What's news:No Way Home is thumbing its nose at Omicron and breaking all sorts of box office records. Kevin Feige and Amy Pascal confirm more Tom Holland-led Spider-Man is on the way. West Side Story dropped a huge 67 percent in its second week of release. YouTube TV and Disney settle their differences. Rapper Drakeo the Ruler died after being stabbed at a L.A. music festival. Plus: L.A. critics follow those in New York, D.C. and Boston and name Drive My Car best film — Abid Rahman
'No Way Home' Soars to Record $253M U.S. Opening, $587M Globally
►Dream start for Sony/Marvel, nightmare for GDT. Spider-Man: No Way Home spun a record-breaking web in its box office debut, grossing $253 million from 4,336 theaters to secure the third-biggest domestic opening of all time at the box office despite growing worries over the COVID-19 Omicron variant.

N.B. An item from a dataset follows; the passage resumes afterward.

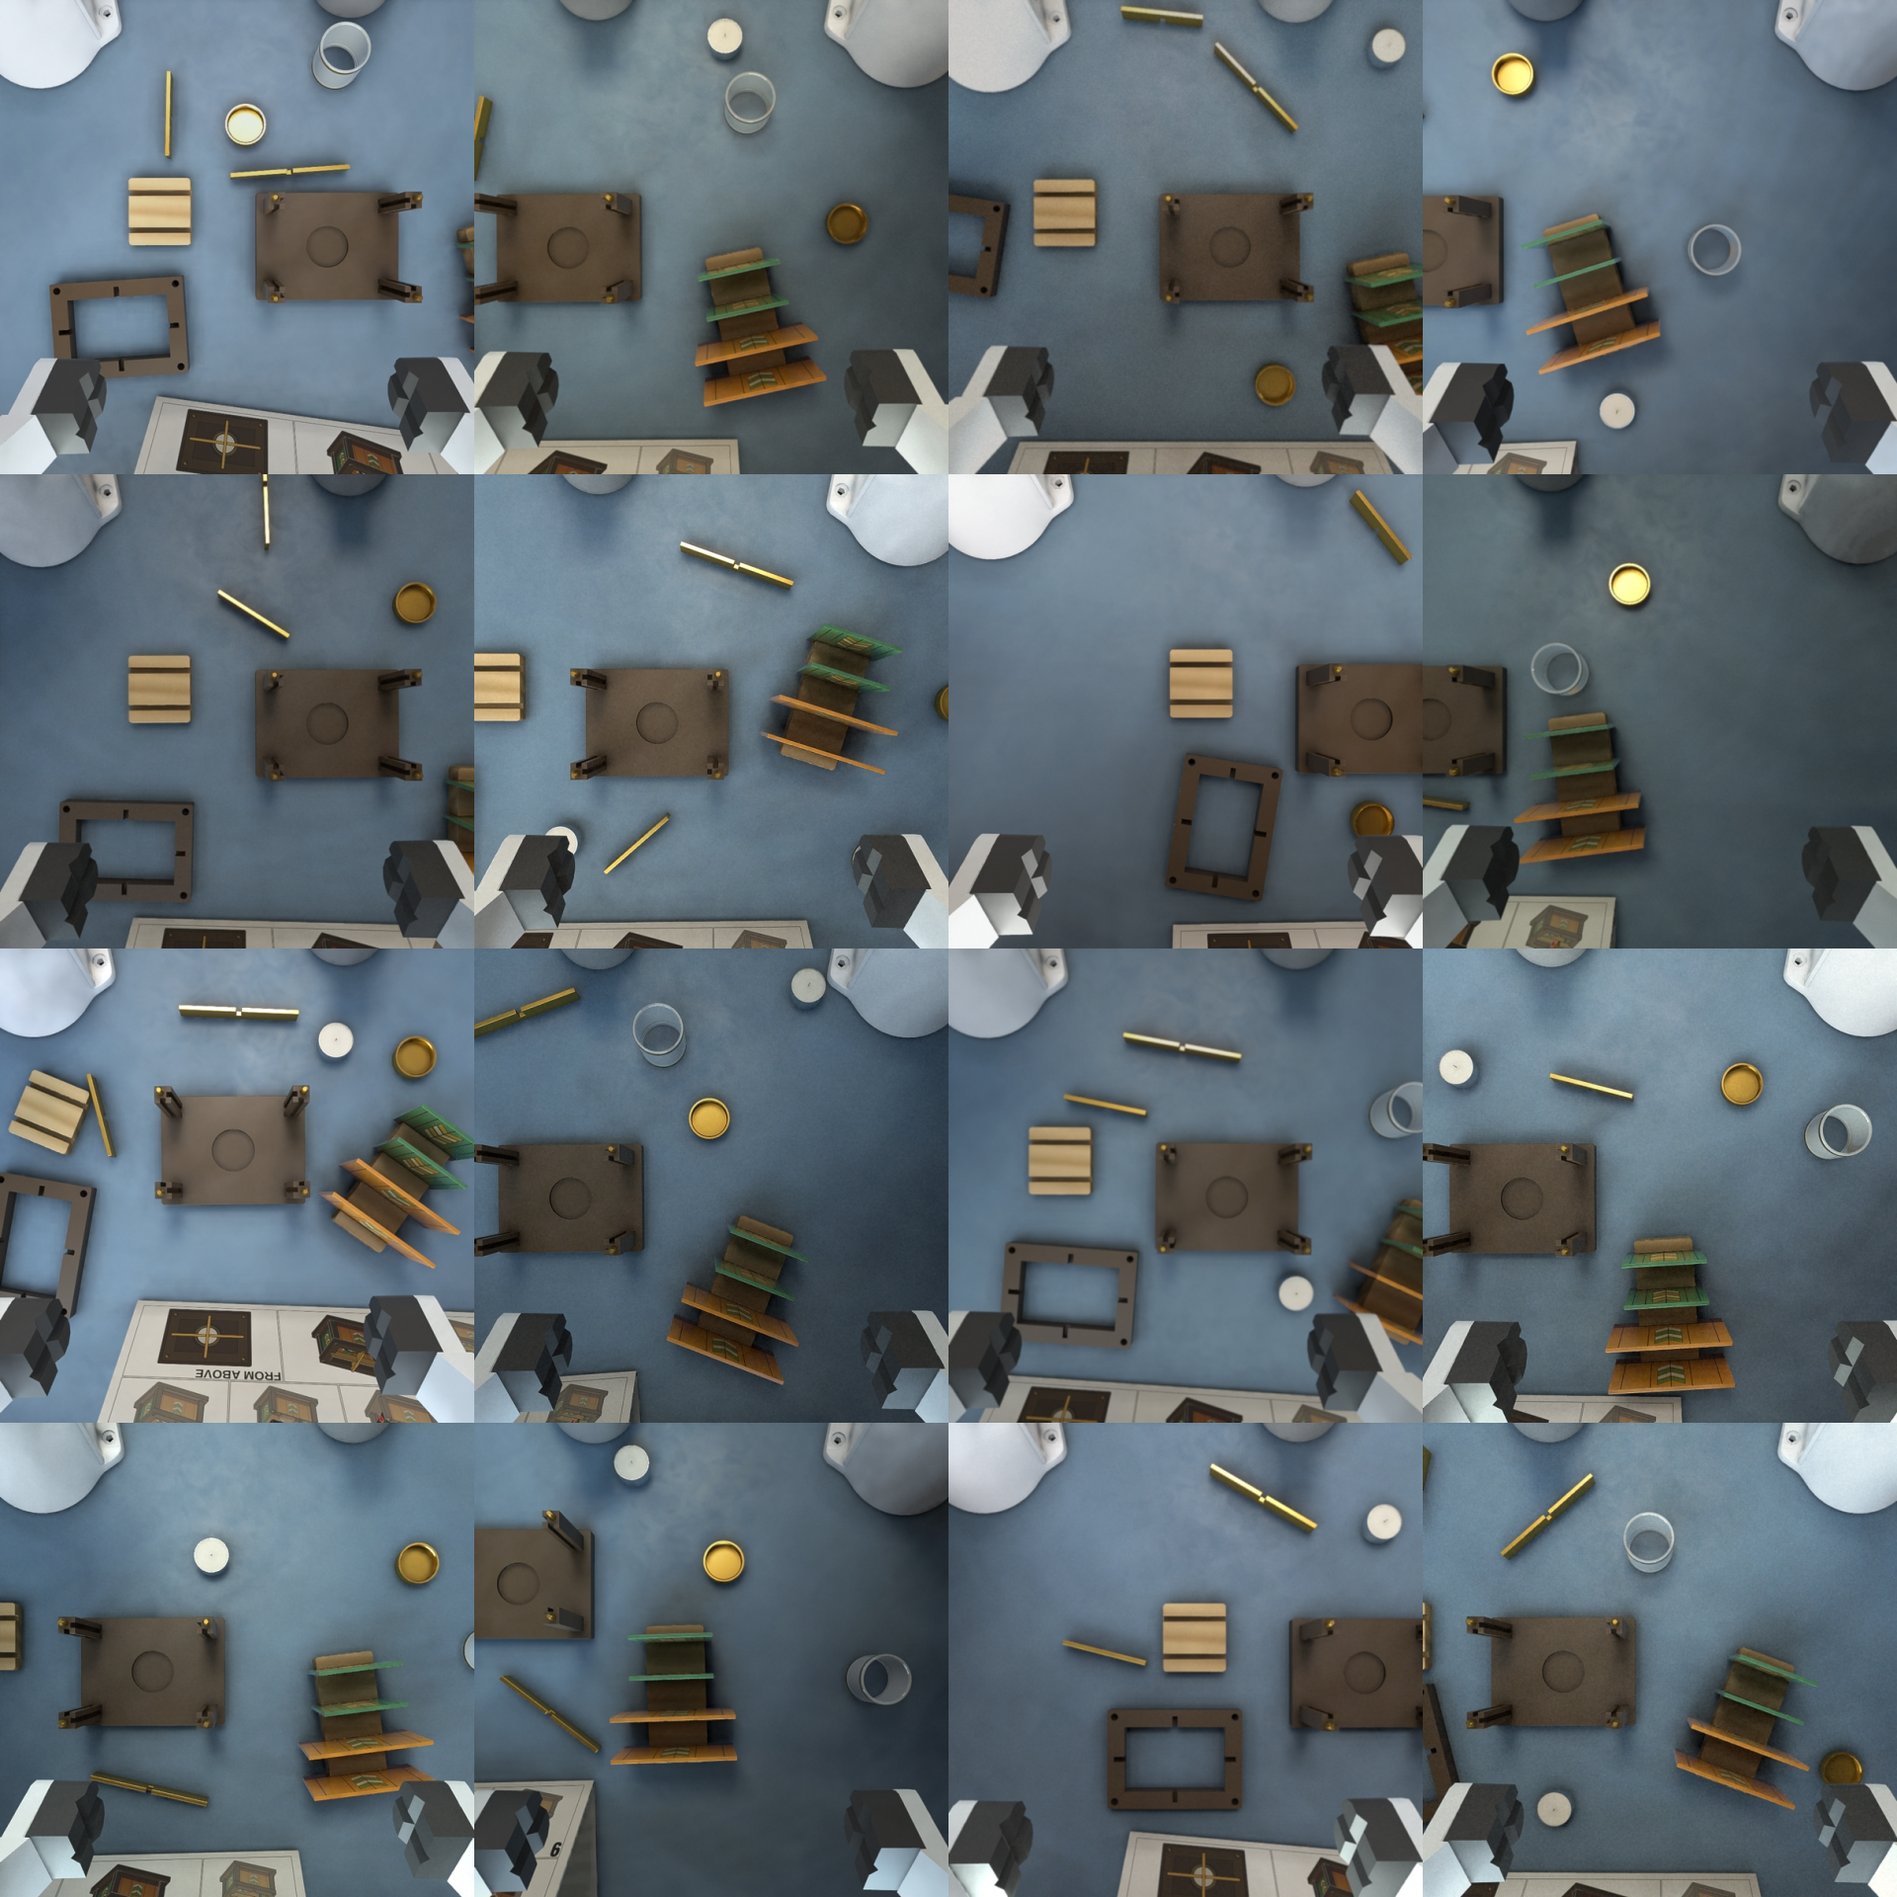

Overseas, where Omicron is even more of a concern in certain markets, No Way Home also made history, grossing $334.2 million for a global total of $587.2 million (all without China). That's the No. 3 global opening ever, not adjusted for inflation.
THR's Pamela McClintock writes that even as No Way Home prospered, Guillermo Del Toro’s Nightmare Alley became the latest adult-skewing title to disappoint, with a fifth-place weekend opening of $3 million range despite a well-known director and A-list cast. And Steven Spielberg’s West Side Story tumbled a steep 67 percent in its second weekend, furthering the narrative that midrange movies and adult-skewing films are an endangered species theatrically amid the rise of streaming. The box office report.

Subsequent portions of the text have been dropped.